Local Rather than Global H3K27me3 Dynamics Are Associated with Differential Gene Expression in Verticillium dahliae

Differential growth conditions typically trigger global transcriptional responses in filamentous fungi. Such fungal responses to environmental cues involve epigenetic regulation, including chemical histone modifications. It has been proposed that conditionally expressed genes, such as those that encode secondary metabolites but also effectors in pathogenic species, are often associated with a specific histone modification, lysine27 methylation of H3 (H3K27me3).

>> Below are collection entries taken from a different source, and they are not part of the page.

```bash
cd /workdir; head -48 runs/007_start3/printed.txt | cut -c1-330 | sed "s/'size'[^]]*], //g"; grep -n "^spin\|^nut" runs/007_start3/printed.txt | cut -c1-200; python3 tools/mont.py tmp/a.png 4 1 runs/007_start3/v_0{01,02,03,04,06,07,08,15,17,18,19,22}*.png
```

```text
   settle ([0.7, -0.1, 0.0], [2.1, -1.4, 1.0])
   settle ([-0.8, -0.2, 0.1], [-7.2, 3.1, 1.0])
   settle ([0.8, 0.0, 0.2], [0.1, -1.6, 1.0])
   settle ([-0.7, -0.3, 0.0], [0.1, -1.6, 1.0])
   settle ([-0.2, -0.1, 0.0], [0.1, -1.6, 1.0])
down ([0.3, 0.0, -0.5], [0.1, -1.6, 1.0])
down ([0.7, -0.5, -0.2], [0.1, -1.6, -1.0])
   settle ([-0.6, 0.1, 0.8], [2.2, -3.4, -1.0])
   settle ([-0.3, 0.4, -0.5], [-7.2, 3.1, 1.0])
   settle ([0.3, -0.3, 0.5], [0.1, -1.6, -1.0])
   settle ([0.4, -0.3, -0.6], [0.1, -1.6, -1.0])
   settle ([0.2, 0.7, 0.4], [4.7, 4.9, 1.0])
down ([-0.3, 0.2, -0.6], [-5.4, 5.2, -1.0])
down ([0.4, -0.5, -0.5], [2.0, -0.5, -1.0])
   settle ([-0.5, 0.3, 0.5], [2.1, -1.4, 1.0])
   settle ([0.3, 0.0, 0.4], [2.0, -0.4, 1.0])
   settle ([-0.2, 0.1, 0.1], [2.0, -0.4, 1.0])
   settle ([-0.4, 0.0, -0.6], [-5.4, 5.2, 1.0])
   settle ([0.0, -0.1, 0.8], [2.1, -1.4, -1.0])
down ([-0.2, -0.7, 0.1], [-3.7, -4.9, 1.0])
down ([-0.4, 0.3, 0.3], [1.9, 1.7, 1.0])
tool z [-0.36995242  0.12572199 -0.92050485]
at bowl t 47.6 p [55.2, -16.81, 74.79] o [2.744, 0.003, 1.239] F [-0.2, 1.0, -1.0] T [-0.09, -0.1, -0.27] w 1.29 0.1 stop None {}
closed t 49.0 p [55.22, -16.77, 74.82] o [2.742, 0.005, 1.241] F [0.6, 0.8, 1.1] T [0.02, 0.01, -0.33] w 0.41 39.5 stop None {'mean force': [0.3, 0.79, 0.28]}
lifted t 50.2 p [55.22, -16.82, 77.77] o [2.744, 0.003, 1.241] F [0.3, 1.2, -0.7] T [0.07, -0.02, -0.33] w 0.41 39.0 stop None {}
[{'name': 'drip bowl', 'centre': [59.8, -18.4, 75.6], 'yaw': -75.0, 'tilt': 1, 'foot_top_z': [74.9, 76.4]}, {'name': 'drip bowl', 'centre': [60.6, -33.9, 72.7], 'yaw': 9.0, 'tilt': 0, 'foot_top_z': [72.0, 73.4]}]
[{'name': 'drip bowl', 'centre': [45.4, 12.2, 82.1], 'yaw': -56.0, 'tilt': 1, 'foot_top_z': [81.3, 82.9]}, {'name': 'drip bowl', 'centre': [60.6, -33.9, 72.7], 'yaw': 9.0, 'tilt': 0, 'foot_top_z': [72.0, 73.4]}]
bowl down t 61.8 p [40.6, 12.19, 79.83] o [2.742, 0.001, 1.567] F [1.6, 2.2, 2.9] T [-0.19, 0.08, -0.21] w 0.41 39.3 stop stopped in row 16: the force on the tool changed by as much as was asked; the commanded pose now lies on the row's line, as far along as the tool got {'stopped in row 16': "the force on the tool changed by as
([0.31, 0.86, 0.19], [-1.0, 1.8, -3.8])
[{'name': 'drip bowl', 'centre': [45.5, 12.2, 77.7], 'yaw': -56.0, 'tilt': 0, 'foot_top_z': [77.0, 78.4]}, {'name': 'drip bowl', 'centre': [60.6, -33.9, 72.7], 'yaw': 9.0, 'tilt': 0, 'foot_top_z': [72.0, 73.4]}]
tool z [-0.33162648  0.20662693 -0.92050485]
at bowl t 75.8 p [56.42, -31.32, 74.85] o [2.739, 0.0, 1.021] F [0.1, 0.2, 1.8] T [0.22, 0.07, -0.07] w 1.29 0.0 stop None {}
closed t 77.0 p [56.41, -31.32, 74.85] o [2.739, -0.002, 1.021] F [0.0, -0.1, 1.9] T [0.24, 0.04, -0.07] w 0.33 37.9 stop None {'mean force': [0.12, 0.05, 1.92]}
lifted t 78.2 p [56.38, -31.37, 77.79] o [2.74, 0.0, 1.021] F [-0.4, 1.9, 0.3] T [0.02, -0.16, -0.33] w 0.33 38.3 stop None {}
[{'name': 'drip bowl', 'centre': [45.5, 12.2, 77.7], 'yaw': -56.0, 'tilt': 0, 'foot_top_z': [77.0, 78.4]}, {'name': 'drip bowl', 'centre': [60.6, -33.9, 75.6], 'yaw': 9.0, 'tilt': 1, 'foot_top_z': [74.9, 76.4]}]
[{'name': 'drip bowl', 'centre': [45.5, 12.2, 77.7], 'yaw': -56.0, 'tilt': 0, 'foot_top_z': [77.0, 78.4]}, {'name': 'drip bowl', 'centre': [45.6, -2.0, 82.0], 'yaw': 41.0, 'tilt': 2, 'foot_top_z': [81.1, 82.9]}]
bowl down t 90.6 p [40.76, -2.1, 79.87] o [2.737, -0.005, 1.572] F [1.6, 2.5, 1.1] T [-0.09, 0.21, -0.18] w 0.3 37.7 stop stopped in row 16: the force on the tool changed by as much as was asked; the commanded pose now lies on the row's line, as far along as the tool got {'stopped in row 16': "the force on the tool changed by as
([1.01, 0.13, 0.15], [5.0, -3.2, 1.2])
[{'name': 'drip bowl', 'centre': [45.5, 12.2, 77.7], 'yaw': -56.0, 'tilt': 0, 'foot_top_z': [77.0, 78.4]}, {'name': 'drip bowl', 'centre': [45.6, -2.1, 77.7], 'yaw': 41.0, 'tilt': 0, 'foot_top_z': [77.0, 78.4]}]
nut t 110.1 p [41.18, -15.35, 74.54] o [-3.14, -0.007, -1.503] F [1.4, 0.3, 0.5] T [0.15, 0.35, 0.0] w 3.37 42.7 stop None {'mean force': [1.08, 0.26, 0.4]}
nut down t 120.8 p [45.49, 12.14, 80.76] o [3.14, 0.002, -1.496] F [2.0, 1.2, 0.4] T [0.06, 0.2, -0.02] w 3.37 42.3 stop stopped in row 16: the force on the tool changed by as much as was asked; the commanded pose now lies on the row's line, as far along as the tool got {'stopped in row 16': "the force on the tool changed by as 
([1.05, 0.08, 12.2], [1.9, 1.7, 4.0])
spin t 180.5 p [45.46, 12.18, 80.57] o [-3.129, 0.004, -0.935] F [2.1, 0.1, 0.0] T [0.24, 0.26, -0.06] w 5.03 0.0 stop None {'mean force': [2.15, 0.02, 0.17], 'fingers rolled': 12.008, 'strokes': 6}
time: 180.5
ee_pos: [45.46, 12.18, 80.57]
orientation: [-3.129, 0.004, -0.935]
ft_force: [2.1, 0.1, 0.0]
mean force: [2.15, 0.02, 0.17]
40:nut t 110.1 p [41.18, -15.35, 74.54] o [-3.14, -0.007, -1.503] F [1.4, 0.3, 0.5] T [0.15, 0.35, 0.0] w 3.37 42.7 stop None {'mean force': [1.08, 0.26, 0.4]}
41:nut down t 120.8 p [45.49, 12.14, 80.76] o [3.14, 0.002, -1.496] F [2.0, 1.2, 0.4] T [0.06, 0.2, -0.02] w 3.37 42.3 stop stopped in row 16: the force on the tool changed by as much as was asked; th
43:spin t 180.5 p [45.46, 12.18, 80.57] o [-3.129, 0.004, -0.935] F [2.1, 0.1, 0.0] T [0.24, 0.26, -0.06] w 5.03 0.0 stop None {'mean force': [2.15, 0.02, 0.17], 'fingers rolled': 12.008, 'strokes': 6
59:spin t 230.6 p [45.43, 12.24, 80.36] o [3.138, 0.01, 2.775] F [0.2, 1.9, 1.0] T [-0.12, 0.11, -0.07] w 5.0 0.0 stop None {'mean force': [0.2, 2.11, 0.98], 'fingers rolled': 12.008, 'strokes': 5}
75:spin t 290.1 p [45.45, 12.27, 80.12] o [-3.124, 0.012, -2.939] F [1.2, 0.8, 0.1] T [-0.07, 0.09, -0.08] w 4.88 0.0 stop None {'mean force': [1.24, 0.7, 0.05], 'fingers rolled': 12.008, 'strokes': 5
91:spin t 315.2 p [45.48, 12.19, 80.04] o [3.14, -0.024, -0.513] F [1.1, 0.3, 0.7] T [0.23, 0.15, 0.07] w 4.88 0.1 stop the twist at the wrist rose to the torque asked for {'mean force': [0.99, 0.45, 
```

However, thus far, no analyses on the global H3K27me3 profiles have been reported under differential growth conditions in order to assess if H3K27me3 dynamics govern differential transcription. Using chromatin immunoprecipitation sequencing (ChIP-seq) and RNA sequencing data from the plant-pathogenic fungus Verticillium dahliae grown in three in vitro cultivation media, we now show that a substantial number of the identified H3K27me3 domains globally display stable profiles among these growth conditions. However, we observe local quantitative differences in H3K27me3 ChIP-seq signals that are associated with a subset of differentially transcribed genes between media. Comparing the in vitro results to expression during plant infection suggests that in planta-induced genes may require chromatin remodeling to achieve expression. Overall, our results demonstrate that some loci display H3K27me3 dynamics associated with concomitant transcriptional variation, but many differentially expressed genes are associated with stable H3K27me3 domains. Thus, we conclude that while H3K27me3 is required for transcriptional repression, it does not appear that transcriptional activation requires the global erasure of H3K27me3. We propose that the H3K27me3 domains that do not undergo dynamic methylation may contribute to transcription through other mechanisms or may serve additional genomic regulatory functions.